Conditions of confinement may, however, be harsh and restrictive. See Rhodes v. Chapman, 452 U.S. 337, 347 (1981). Nonetheless, prison officials must provide prisoners with "food, clothing, shelter, sanitation, medical care, and personal safety." Toussaint v. McCarthy, 801 F.2d 1080, 1107 (9th Cir. 1986). A prison official violates the Eighth Amendment only when two requirements are met: (1) objectively, the official's act or omission must be so serious that it results in the denial of the minimal civilized measure of life's necessities; and (2) subjectively, the prison official must have acted unnecessarily and wantonly for the purpose of inflicting harm. See Farmer, 511 U.S. at 834. Thus, to violate the Eighth Amendment, a prison official must have a "sufficiently culpable mind." See Id.

1. Serious Deprivation

In determining whether a deprivation is sufficiently serious within the meaning of the Eighth Amendment, "the circumstances, nature, and duration" of the deprivation must be considered. Johnson v. Lewis, 217 F.3d 726, 731 (9th Cir. 2000).

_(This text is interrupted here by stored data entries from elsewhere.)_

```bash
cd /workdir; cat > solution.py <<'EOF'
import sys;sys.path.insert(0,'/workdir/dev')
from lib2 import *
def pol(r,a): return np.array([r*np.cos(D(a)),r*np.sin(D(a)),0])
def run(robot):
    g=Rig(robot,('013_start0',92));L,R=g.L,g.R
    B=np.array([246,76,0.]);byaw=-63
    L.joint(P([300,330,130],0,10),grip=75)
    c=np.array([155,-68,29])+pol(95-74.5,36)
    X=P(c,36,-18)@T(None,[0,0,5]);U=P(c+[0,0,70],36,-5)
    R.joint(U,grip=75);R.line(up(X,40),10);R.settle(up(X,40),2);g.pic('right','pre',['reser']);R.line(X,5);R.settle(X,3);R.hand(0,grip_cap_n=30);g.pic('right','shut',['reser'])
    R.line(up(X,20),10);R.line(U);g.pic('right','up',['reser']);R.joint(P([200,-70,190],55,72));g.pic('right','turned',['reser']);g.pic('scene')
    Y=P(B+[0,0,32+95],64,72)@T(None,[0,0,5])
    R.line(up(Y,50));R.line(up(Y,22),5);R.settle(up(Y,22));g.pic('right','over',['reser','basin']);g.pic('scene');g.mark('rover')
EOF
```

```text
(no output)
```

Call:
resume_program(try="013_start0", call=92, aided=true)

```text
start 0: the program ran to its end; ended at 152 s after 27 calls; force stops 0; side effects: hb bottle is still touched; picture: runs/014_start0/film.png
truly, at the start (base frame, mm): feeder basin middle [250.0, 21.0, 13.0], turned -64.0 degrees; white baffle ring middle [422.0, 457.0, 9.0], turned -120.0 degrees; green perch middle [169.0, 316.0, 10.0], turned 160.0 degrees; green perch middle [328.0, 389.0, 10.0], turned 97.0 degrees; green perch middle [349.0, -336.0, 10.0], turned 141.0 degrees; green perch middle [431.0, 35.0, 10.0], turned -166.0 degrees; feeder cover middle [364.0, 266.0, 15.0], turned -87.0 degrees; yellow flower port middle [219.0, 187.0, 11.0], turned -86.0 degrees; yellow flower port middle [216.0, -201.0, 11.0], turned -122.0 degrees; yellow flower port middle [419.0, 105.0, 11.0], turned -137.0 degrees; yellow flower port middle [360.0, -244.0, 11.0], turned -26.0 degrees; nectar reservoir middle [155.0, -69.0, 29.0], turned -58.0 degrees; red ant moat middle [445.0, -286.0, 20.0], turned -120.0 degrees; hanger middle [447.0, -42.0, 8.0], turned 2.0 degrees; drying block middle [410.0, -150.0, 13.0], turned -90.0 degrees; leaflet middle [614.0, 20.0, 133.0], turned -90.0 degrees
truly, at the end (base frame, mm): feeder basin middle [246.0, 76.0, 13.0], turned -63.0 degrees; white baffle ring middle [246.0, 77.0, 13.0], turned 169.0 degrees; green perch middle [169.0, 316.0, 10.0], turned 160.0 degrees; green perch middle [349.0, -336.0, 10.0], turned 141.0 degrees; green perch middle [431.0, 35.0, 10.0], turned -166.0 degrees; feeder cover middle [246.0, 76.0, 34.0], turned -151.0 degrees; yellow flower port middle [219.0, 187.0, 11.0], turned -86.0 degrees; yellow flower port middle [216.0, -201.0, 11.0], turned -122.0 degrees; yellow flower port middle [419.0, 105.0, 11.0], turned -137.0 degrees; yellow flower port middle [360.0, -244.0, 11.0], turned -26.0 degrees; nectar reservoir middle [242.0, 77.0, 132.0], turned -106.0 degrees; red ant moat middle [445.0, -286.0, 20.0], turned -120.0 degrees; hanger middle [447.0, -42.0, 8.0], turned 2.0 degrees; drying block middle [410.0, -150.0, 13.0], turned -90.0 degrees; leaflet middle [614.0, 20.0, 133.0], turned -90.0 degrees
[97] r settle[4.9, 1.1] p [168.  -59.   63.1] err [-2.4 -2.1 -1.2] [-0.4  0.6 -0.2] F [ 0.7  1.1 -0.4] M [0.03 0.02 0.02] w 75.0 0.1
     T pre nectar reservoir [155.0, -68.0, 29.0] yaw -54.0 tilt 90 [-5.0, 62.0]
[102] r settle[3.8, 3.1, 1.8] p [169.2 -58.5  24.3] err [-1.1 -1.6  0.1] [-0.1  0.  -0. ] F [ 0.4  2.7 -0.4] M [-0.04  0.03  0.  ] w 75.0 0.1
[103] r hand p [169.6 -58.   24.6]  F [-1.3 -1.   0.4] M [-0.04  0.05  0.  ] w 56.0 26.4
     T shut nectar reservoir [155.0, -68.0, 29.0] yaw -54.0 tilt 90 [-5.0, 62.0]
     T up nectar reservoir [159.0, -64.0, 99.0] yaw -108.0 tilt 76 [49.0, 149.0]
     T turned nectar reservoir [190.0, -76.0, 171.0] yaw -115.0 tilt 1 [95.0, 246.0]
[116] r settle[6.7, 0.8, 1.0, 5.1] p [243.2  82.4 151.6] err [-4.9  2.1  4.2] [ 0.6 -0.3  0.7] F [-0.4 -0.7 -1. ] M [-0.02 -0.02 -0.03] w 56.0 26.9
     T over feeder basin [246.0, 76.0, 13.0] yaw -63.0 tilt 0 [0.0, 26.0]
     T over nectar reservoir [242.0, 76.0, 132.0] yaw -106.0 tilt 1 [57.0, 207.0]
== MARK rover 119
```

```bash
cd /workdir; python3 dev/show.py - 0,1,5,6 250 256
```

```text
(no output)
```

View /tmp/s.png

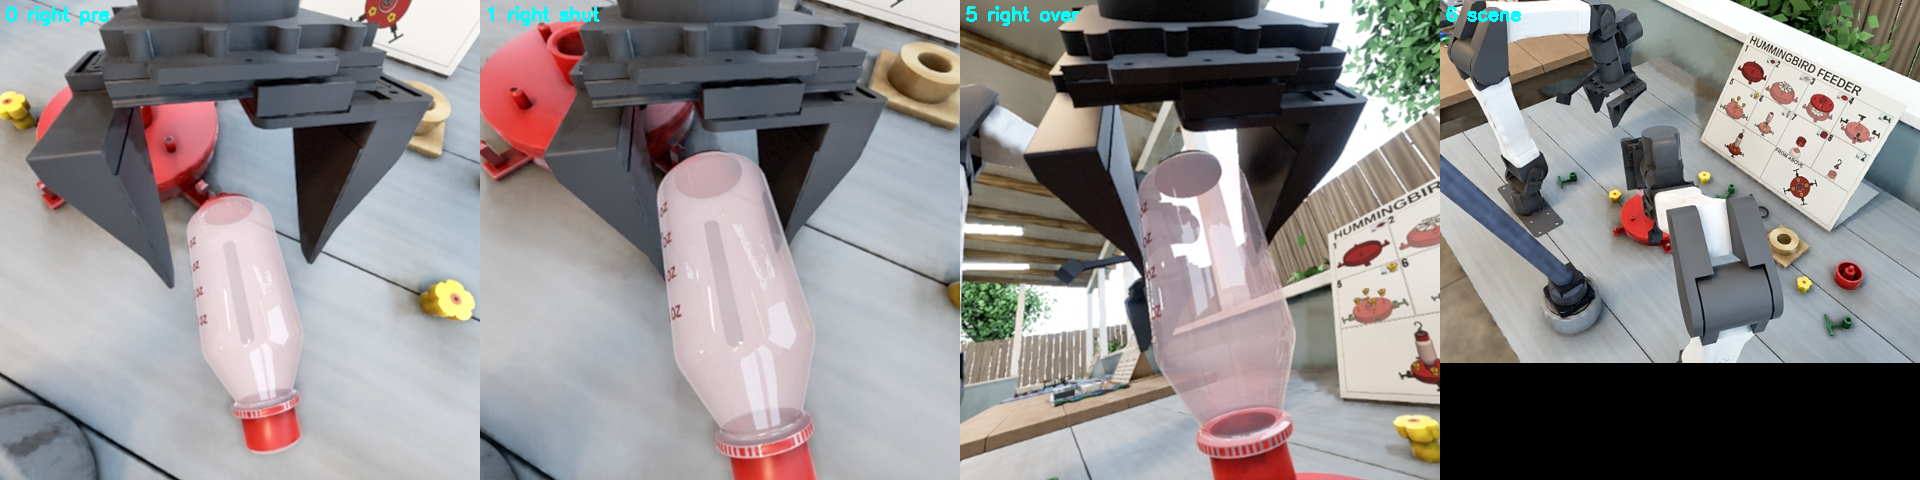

Plaintiff contends he was subjected to unsanitary conditions from his cogged toilet. A lack of sanitation that is severe or prolonged can constitute a violation of the Eighth Amendment. See Johnson, 217 F.3d at 732-33 (prisoners' allegations that they did not receive adequate access to toilets, and then were not allowed to clean themselves after, if believed, is sufficiently serious to satisfy objective component); Anderson v. County of Kern, 45 F.3d 1310, 1314 (9th Cir. 1995) (a lack of sanitation that is severe or prolonged can constitute a violation of the Eighth Amendment). However, temporary unconstitutional conditions of confinement may not rise to the level of constitutional violations. See Anderson, 45 F.3d at 1314; Florio v. Canty, 2013 WL 3781549, at *5, (S.D.N.Y. July 22, 2013) (exposure to human waste on two occasions for a total of less than a few hours did not violate the Eighth Amendment).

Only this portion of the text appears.